Как бы окаймляя огромную груду копошащихся тел, стояли и ходили кто с решетом, кто с корзиной торговки пирожками. Он купил несколько пирожков и, присев в стороне, съел два или три, а остальные, завернув в бумагу, сунул в карман бешмета. Подумав, он еще купил пирожков и положил их в другой карман: если встретит сынишку, то они сядут где-нибудь у забора и поедят. Может быть, к тому времени пирожки не совсем остынут.
«Только бы успеть, — думал он, — только бы успеть увидеть его до того, как поймают. Он голоден, и он обязательно попадется. Только бы успеть».
Он вошел в толпу, несильно напирая плечом, и она подавалась и тут же смыкалась. В уши ему жужжали голоса: старуха подсовывала сшитое из домотканой скатерти женское платье, кто-то — бекешу, кто-то — хрусталь, и все в обмен на хлеб; ухватился за рукав прощелыжного вида человечек и стал шептать, что хорошо бы найти подводу и съездить в одно местечко за зерном. Он почти с брезгливой поспешностью выбрался из толпы и двинулся к «обжорным» рядам. Под длинным навесом стояли грубо сколоченные столы и скамейки.
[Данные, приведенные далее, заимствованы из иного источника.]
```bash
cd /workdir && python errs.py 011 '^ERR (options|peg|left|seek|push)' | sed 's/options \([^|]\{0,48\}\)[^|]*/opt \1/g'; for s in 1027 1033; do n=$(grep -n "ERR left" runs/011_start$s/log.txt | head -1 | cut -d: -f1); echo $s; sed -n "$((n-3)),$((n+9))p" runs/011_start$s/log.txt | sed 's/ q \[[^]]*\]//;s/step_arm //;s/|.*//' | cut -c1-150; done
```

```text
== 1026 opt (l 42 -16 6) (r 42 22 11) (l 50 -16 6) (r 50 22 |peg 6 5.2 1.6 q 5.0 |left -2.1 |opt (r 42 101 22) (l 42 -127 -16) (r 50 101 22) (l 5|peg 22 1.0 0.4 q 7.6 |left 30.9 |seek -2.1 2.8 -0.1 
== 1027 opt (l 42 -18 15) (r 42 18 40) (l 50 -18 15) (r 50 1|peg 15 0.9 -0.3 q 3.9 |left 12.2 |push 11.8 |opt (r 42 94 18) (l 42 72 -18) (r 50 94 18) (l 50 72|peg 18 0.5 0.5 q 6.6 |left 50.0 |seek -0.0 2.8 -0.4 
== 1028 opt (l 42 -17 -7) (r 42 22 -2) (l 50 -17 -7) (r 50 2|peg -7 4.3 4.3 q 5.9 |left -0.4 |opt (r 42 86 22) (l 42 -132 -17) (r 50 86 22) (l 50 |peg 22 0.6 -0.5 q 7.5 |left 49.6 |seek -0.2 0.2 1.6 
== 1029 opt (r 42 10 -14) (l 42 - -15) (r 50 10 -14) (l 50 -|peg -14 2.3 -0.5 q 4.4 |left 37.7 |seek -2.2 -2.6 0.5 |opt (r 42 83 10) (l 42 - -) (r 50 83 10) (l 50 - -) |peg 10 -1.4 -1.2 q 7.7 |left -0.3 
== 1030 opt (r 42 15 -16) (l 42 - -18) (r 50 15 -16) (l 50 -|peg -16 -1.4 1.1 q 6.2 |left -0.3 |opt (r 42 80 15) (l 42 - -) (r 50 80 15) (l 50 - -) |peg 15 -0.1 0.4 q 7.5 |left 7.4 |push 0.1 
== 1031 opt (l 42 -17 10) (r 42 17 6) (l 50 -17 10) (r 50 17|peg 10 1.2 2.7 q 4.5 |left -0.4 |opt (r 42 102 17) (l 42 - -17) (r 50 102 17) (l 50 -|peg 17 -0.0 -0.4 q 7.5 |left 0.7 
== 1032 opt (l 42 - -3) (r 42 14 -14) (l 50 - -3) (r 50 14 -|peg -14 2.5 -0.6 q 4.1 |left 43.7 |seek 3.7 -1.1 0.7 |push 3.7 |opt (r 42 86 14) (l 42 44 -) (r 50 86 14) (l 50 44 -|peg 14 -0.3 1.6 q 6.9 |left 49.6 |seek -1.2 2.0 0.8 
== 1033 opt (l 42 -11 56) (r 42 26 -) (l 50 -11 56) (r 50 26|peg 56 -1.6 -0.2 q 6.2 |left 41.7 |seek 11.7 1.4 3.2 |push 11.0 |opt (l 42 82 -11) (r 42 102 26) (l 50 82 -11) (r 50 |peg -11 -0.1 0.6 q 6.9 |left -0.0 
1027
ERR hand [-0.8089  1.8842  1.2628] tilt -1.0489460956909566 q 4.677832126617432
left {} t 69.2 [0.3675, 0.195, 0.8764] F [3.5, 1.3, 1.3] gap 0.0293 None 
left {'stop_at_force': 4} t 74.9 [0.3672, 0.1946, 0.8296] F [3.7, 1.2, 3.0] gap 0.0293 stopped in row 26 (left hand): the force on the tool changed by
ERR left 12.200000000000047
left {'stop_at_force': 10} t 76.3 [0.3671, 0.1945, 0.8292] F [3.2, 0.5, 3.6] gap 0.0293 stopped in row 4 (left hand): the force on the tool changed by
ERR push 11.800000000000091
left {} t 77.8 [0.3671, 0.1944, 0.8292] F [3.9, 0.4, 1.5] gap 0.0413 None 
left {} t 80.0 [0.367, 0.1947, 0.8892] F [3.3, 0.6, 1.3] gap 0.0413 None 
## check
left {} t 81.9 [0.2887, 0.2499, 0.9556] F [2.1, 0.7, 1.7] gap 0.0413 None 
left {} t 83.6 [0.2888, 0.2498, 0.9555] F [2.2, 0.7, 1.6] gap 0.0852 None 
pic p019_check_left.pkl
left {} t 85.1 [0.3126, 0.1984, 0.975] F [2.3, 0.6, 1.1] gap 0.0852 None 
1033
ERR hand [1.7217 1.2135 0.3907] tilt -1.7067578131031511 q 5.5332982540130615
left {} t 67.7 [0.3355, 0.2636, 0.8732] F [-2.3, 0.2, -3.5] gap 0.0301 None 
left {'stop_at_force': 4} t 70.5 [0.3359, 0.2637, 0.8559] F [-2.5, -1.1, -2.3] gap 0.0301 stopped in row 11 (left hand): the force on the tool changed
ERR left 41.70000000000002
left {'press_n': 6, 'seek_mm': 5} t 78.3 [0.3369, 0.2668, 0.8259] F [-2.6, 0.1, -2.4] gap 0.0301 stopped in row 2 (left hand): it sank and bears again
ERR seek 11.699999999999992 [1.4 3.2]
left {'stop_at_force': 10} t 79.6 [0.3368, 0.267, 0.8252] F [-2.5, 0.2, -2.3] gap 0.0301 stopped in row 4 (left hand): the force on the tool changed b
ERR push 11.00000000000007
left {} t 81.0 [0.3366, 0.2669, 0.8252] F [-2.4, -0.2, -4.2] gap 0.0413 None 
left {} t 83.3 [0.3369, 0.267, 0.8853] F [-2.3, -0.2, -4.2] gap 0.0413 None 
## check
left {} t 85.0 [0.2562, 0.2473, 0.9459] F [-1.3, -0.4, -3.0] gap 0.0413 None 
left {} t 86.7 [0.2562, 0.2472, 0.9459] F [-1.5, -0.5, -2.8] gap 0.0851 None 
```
Бродяжки, пропойцы, крестьяне, чьи подводы стояли у оградки сквера, оборванные и обросшие дети — одни с жадностью поедали бог весть какое хлебово, другие растянулись в очереди к окошку в дощатом, наспех сколоченном сооружении. Там в пару и чаду мелькало воодушевленное лицо Чулак. Приказательно взмахивая здоровой рукой, она руководила своими помощницами, которые сноровисто подавали жестяные чашки в протянутые к окошку руки.
Хемет зашел с противоположной стороны и попросил вызвать Чулак.
— Ты не видела мальчонку? — спросил он сразу. — Рыжий…
— Здравствуй, Хемет! — сказала она, чувствительно ударяя рукой по плечу Хемета. — Я уж думала, тебя дезертиры подстрелили или комиссары за решетку упрятали!..
— Отвечай, — отрывисто сказал он. — Не видела ли ты среди своего сброда рыжего мальчонку? Очень рыжий, даже на ушах у него веснушки…
Она напряженно задумалась. Потом покачала головой.
— Нет, не видела. Но я теперь внимательно буду смотреть.
— Очень рыжий, — повторил он.
— Зайди, я налью тебе нашего супа, — сказала Чулак. — Он не так уж плох, как ты, может, думаешь.
Хемет отказался, обошел строеньице и глянул на два ряда столов и нигде не увидел рыжей головы.
В тот день он еще заглянул на сенной базар, затем был на станции. На путях стояли поломанные вагоны, бездействующие паровозы. По перрону бродили, лежали вповалку у тумб, у некогда обильных лотков оборванные, изможденные люди. Стал сеяться мелкий дождь, и некоторые поднялись и легли у стены вокзального зданьица. Он остановил двух маленьких оборванцев и спросил, не видали ли они очень рыжего мальчишку, и они внимательно смотрели на него, слишком внимательно — ему даже показалось, что они внюхиваются в него. Подбежали еще несколько мальчишек. Нет, сказали они наконец, не видали рыжего, такого, чтоб очень уж рыжий.
Он отошел от них, и когда машинально сунул руку в карман, то там не оказалось пирожков. Он усмехнулся, вынул пирожки, которые были у него в другом кармане, и стал искать мальчишек. Их словно ветром сдуло. Он положил пирожки на лоток, а когда, отойдя немного, оглянулся, увидел у лотка пылкое копошение оборванных фигур.